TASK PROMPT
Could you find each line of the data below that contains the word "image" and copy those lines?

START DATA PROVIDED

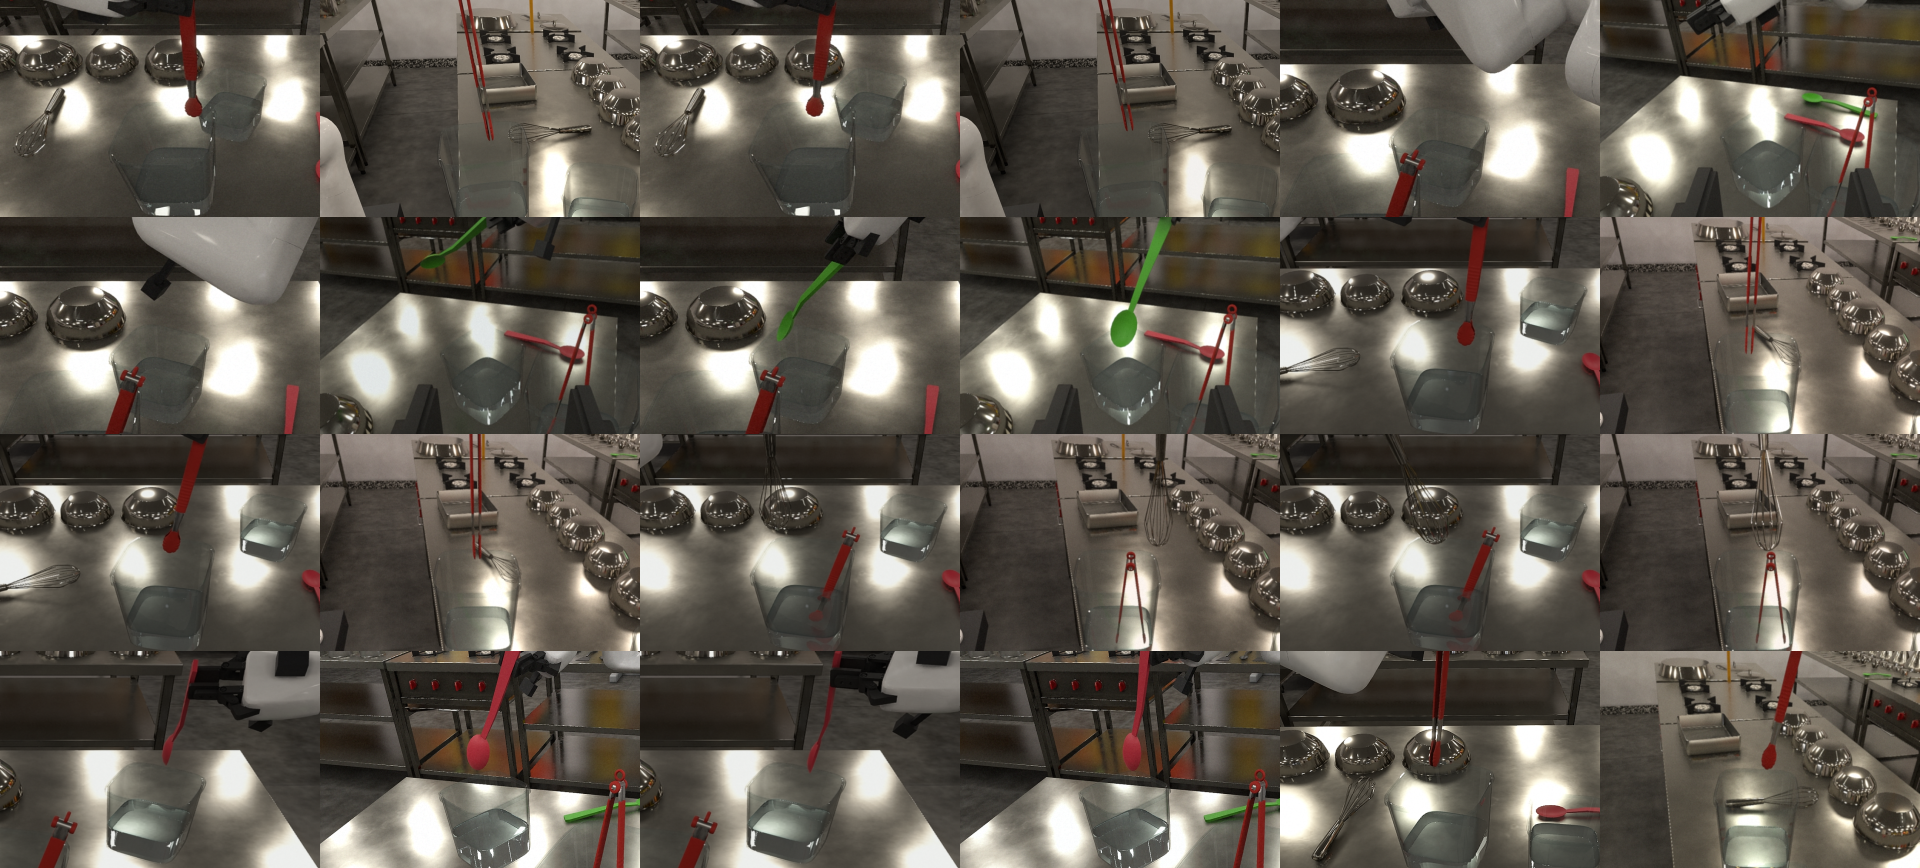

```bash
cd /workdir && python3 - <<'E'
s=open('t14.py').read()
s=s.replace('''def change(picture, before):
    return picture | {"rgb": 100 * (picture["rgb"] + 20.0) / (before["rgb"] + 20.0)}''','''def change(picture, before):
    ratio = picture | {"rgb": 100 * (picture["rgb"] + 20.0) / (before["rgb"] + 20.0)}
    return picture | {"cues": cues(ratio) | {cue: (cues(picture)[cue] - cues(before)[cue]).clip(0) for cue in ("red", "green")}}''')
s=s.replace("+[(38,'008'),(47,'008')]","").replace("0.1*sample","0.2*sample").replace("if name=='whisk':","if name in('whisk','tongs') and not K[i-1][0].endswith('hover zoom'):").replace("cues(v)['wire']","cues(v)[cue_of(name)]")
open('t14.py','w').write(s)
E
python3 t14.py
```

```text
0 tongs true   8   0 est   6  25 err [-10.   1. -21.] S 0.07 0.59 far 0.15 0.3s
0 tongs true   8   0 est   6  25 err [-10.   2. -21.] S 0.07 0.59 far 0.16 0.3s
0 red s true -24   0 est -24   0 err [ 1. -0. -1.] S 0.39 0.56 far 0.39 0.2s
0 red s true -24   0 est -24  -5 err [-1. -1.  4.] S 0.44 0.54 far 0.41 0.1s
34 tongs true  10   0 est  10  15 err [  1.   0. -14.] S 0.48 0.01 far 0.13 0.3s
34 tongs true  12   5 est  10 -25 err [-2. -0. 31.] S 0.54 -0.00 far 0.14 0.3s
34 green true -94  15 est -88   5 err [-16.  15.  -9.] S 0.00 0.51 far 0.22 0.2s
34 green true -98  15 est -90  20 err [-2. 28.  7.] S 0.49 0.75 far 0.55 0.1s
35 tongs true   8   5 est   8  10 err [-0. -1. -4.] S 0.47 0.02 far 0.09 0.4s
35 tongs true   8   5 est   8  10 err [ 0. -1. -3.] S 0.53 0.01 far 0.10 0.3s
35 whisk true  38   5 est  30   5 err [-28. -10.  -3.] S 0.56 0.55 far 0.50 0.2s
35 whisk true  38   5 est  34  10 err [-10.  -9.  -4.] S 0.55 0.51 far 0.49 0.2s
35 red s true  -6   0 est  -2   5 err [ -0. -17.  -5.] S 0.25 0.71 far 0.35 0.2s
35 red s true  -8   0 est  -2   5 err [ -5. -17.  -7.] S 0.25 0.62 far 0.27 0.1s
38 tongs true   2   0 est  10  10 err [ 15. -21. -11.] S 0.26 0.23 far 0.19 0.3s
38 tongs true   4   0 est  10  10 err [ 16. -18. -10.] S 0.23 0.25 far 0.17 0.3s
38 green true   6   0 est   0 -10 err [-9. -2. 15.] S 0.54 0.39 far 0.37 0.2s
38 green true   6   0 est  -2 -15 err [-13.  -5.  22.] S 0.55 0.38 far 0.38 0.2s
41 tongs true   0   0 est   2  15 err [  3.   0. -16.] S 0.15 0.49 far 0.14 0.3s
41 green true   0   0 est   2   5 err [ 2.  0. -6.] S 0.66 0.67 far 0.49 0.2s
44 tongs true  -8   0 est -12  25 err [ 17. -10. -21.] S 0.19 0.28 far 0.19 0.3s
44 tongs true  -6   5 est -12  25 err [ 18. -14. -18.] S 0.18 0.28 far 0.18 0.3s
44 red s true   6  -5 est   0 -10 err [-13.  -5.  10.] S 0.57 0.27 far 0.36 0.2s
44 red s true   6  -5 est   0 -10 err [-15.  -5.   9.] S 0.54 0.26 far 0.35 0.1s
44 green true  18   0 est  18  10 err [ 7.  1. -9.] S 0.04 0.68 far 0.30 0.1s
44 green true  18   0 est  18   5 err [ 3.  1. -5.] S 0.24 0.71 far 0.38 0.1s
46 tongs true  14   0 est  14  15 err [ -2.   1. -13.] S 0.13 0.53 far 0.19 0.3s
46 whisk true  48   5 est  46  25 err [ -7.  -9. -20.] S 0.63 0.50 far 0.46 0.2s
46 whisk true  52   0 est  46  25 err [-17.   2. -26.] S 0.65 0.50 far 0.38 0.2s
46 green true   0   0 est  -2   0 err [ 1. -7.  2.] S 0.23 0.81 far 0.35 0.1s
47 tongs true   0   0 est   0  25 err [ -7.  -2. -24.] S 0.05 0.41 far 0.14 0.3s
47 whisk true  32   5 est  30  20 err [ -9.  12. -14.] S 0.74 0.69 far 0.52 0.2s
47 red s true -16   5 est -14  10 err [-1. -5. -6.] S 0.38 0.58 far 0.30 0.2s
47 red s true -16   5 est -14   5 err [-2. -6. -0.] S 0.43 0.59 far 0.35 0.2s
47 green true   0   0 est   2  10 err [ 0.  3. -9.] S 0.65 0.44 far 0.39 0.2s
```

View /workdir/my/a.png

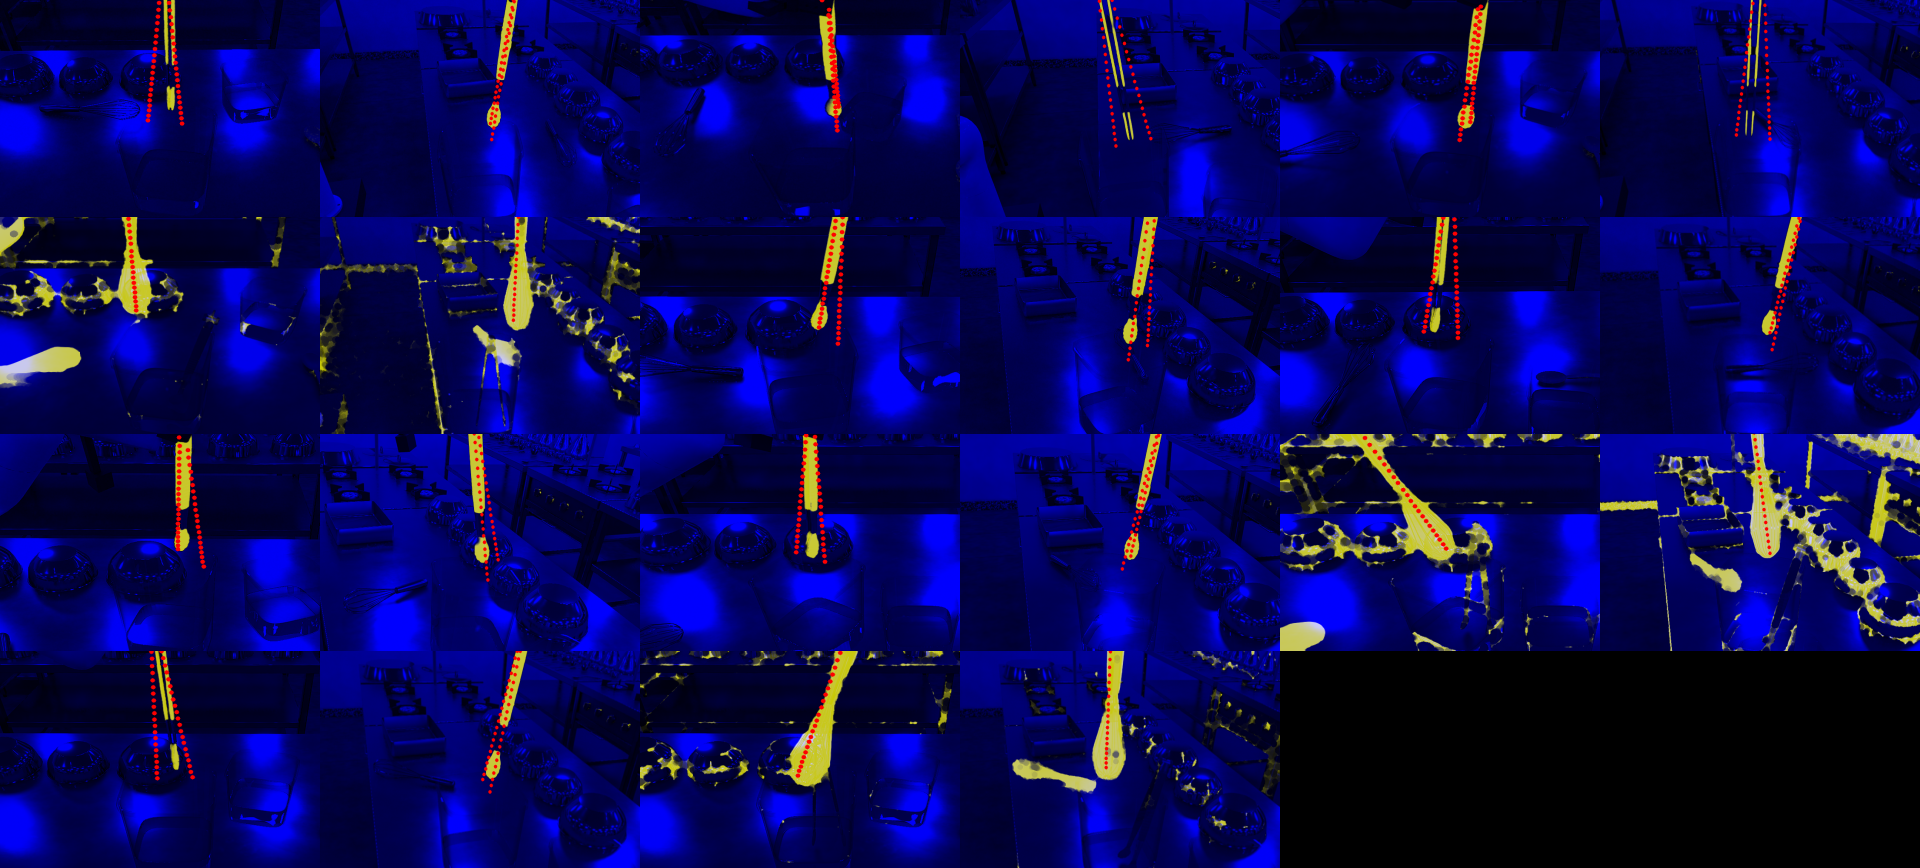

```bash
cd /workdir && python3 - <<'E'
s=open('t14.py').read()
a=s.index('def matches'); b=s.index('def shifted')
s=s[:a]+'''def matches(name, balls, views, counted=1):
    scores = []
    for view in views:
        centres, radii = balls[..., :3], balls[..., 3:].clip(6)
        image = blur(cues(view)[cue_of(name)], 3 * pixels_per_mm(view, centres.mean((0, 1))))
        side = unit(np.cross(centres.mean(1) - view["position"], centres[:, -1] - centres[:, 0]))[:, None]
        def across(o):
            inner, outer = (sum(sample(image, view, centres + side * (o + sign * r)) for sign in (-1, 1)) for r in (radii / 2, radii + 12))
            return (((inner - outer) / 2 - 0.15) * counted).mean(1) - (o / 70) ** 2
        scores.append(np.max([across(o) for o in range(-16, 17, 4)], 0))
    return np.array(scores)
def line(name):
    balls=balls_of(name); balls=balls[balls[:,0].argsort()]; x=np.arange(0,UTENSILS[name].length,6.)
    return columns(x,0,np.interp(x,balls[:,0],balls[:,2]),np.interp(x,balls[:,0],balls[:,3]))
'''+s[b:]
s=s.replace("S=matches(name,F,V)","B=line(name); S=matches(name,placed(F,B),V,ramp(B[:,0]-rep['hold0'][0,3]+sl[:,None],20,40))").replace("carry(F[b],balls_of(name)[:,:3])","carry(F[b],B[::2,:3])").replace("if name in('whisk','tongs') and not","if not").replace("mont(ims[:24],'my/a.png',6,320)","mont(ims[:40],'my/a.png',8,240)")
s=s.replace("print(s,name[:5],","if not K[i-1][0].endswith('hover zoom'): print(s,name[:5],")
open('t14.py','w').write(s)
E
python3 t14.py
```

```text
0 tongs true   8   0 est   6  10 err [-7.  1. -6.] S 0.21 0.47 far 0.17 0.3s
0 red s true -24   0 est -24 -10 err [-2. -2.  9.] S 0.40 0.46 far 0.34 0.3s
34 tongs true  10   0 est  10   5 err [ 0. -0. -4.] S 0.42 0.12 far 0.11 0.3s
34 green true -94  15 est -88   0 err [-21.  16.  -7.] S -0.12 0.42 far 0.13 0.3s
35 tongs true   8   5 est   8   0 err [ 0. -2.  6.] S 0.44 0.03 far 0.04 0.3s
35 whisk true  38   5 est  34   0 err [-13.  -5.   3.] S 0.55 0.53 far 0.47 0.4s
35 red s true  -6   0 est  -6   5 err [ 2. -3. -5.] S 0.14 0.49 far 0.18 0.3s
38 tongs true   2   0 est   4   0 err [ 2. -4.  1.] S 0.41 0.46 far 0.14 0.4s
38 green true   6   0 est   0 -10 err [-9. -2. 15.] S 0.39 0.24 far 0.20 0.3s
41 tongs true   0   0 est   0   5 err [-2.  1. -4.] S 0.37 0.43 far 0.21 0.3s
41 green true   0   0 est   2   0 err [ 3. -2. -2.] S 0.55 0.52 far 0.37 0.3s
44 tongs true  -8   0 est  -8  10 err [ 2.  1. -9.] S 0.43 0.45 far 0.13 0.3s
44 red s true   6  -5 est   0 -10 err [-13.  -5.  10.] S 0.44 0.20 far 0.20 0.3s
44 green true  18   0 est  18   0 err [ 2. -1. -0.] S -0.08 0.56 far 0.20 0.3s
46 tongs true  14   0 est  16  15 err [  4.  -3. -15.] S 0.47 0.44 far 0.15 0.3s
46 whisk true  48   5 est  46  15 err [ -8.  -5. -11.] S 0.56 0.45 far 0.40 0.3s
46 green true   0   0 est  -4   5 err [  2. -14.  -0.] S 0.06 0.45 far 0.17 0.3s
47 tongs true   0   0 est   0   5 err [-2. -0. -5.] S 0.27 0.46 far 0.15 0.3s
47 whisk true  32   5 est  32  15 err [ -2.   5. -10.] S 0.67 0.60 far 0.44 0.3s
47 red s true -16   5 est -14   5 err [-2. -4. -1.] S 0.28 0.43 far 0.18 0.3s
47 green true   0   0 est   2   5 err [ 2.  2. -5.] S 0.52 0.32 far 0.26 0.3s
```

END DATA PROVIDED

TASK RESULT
        image = blur(cues(view)[cue_of(name)], 3 * pixels_per_mm(view, centres.mean((0, 1))))
            inner, outer = (sum(sample(image, view, centres + side * (o + sign * r)) for sign in (-1, 1)) for r in (radii / 2, radii + 12))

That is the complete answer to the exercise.